Three U.S. Representatives are co-sponsoring a bipartisan bill, Remove the Stain Act, which seeks to rescind the Wounded Knee awards. Speaking at a June 25 Washington, D.C., press conference were two-time Purple Heart winner and retired Marine colonel Paul Cook (R-Calif.), Deb Haaland (D-N.M.), and Denny Heck (D-Wash.). Haaland and Cook are members of the House Armed Services Committee, to which the bill was submitted that day for initial consideration.

The bill, H.R. 3467, needs to get through the committee and pass both the House and the Senate in order to be sent to the President’s desk for his signature. According to OJ Semans, the Rosebud Sioux director of the voting-rights group Four Directions, efforts are now underway to increase the number of House co-sponsors and to craft a companion Senate bill.

That December day in 1890, several Seventh Cavalry companies had accepted the surrender of a group of Miniconjou Lakota. They then disarmed them and butchered them, according to a paper by historian Jerry Green for the Nebraska State Historical Society. Green reports the officers present describing the soldiers as “greatly excited,” surrounding the Lakota and shooting wildly without aiming their guns. “Warriors, squaws, children, ponies, and dogs…went down before that unaimed fire,” according to one officer. As many as 375 died, about 200 of them women and children, according to later Congressional documents.

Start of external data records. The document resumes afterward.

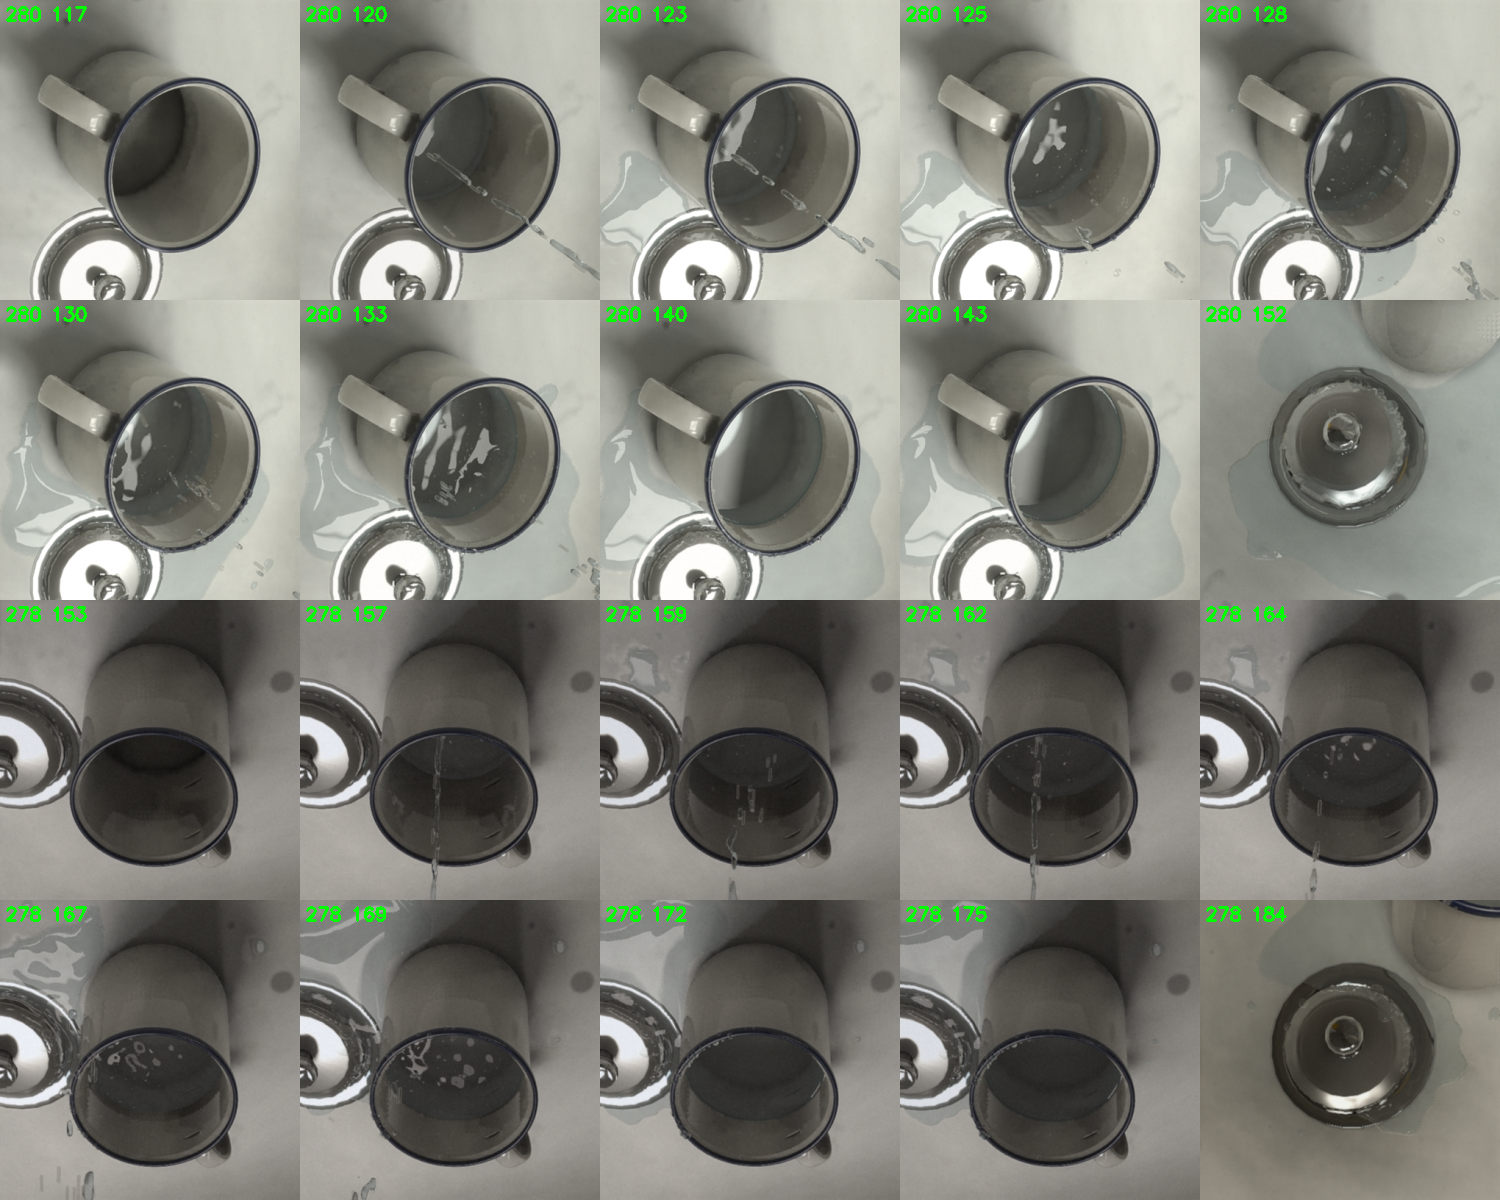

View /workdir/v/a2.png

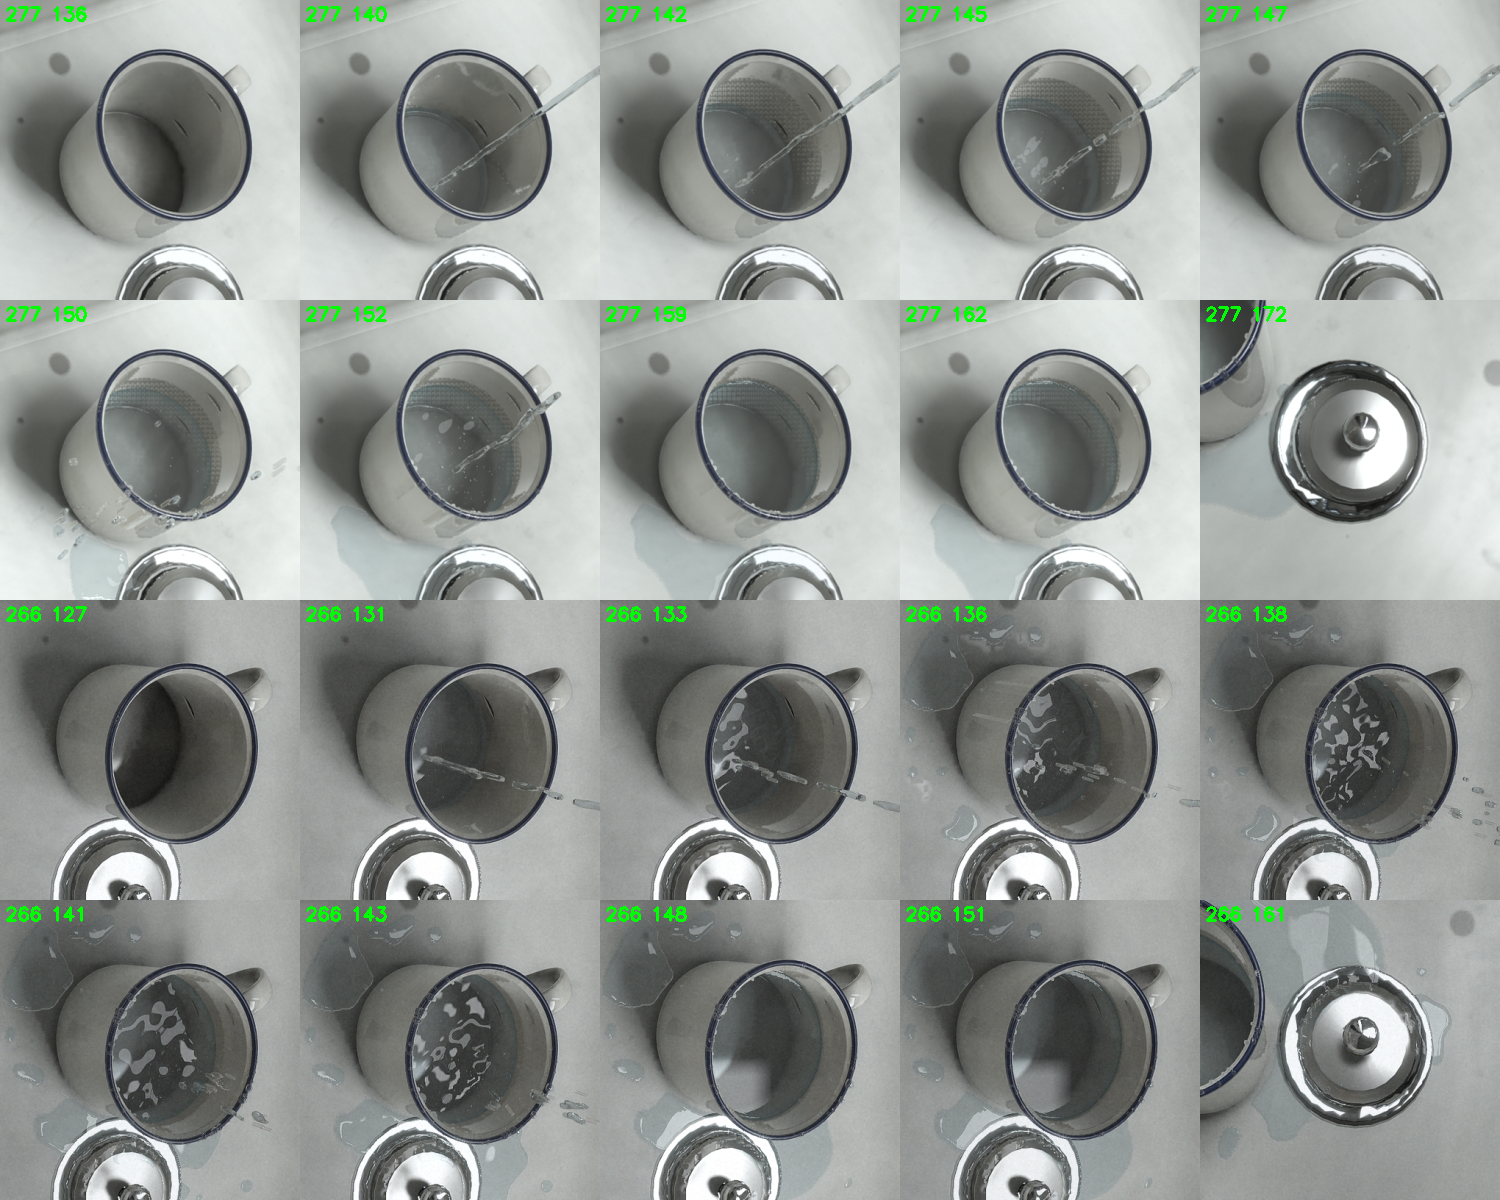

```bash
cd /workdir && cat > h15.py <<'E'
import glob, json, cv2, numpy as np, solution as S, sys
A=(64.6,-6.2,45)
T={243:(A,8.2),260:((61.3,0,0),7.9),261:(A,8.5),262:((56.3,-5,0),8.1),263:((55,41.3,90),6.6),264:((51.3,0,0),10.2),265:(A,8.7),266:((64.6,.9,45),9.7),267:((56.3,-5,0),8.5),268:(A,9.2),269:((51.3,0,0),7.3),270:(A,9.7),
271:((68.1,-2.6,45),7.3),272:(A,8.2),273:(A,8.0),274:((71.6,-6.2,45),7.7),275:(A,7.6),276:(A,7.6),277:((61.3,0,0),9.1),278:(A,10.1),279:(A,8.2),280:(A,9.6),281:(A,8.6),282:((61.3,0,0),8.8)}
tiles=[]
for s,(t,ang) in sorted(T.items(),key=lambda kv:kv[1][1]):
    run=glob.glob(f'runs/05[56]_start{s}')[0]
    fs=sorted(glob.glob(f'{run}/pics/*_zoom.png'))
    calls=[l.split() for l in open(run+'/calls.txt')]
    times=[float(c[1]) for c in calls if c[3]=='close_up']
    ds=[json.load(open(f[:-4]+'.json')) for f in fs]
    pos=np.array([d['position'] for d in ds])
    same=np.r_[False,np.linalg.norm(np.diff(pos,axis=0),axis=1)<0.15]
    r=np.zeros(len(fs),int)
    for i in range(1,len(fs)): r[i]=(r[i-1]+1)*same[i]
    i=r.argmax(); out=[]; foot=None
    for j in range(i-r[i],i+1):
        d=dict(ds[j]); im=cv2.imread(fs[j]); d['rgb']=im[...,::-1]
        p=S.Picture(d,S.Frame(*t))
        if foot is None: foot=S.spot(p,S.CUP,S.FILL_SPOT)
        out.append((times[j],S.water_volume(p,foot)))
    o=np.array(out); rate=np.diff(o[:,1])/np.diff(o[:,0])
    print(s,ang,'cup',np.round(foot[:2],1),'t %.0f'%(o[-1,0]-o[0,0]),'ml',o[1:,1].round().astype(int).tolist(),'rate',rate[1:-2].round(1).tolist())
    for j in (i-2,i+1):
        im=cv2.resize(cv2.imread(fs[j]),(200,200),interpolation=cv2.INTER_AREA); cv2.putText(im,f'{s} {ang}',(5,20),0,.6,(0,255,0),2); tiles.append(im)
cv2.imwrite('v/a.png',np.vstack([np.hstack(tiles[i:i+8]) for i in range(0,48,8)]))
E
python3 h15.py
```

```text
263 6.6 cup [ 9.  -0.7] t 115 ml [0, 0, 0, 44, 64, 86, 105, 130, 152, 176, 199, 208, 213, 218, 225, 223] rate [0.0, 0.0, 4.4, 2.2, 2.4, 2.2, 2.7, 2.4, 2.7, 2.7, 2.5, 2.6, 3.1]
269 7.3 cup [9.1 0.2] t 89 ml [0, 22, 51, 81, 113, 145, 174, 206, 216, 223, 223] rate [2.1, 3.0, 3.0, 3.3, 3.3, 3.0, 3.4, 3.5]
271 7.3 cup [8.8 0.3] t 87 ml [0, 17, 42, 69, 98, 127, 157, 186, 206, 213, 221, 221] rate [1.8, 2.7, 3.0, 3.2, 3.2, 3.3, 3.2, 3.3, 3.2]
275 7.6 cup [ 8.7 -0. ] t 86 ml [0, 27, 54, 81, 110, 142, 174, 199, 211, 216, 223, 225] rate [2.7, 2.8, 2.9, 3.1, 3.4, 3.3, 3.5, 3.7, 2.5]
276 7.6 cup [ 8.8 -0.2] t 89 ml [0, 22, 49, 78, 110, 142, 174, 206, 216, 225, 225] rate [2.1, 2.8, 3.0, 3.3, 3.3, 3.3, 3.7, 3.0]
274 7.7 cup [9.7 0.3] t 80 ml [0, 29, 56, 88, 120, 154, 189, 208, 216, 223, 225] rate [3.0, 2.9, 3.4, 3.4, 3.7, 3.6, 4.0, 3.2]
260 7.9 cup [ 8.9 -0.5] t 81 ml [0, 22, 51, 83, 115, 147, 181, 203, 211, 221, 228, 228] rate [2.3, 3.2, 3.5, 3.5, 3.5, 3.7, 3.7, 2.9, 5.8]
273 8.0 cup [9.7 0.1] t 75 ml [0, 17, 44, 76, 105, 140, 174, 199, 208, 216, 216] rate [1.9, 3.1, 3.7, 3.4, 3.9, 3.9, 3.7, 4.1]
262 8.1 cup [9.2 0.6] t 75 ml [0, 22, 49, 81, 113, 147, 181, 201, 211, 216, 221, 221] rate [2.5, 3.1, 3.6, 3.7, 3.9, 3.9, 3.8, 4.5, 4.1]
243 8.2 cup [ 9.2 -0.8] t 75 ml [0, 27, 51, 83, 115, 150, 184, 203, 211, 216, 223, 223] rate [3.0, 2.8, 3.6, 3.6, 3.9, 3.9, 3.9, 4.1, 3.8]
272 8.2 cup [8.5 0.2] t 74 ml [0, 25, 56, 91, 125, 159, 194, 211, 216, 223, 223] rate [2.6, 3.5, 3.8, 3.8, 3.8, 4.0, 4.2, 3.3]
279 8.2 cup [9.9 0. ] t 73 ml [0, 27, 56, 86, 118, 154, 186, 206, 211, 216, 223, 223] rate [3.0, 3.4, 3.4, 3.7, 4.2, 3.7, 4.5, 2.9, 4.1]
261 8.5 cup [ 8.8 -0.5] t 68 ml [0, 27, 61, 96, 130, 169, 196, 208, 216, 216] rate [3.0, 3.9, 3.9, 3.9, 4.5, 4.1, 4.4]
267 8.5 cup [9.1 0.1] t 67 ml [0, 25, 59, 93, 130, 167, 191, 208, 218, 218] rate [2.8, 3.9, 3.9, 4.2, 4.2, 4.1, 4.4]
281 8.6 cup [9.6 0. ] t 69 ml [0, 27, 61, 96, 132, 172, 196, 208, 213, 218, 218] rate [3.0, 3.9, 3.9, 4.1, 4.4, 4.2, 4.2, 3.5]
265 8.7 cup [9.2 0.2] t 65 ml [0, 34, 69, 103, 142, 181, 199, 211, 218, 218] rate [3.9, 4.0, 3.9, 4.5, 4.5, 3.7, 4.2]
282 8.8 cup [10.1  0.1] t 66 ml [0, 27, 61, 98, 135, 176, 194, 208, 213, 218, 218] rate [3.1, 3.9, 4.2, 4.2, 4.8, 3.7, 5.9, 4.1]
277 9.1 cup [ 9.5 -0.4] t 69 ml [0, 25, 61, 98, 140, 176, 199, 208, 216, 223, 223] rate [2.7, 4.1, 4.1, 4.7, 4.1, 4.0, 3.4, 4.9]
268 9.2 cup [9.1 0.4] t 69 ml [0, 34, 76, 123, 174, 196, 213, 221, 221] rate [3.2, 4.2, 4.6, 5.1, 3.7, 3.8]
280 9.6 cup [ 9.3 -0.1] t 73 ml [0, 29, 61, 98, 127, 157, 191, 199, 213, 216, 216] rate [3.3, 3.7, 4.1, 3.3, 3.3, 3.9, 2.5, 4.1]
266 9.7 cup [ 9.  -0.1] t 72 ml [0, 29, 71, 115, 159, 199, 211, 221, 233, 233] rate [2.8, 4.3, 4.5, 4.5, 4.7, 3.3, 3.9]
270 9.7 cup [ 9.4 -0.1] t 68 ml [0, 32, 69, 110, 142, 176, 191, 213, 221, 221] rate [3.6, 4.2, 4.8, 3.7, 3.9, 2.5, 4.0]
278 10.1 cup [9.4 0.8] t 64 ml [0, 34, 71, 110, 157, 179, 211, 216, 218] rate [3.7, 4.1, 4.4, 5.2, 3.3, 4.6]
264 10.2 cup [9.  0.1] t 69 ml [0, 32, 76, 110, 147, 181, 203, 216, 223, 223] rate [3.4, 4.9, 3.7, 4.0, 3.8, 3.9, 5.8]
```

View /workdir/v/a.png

The soldiers also killed or wounded dozens of their own comrades positioned across the surrounding circle. “It was impossible not to,” according to an Army medical officer present, says Green’s research.

Later that night, a surgeon who had served in the Civil War tended to Lakota survivors. He began to look faint, according to a Nebraska journalist who was among those who had arrived to report on the incident. “This is the first time I've seen a lot of women and children shot to pieces. I can’t stand it,” the journalist reported the surgeon saying.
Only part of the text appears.